MOTHER'S CONSENT IS MANDATORY WHEN FATHER'S NAME IS NOT LISTED ON THE BIRTH CERTFICATE.
Reference intervals
PATERNITY NOT EXCLUDED (MEANS THAT RESULTS ARE CONSISTENT WITH THE BIOLOGICAL FATHER BEING THE ALLEGED BIOLOICAL PARENT).
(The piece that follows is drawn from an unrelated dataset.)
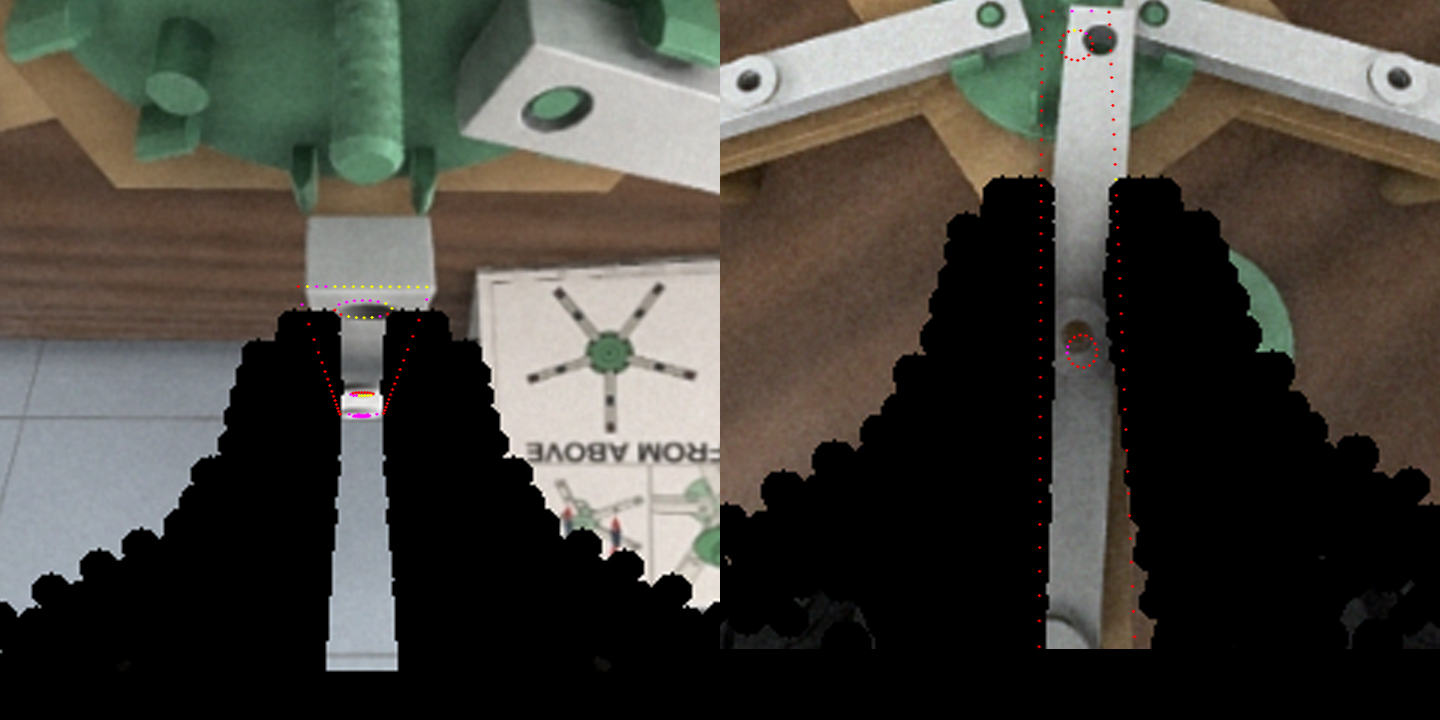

INTERPRETIVE DATA IS PROVIDED ON THE REPORT.
Clinical Utility
CONFIRM OR REFUTE PATERNITY OF AN ALLEGED FATHER.
Test Limitations/ Confounders
EQUIVOCAL RESULTS MAY SOMETIMES BE OBTAINED WHEN MOTHER'S SAMPLE IS NOT AVAILABLE (MOTHERLESS PATERNITY TESTING IS DISCOURAGED). CANNOT DISTINGUISH BETWEEN ALLEGED BIOLOGICAL FATHERS WHO ARE IDENTICAL TWINS.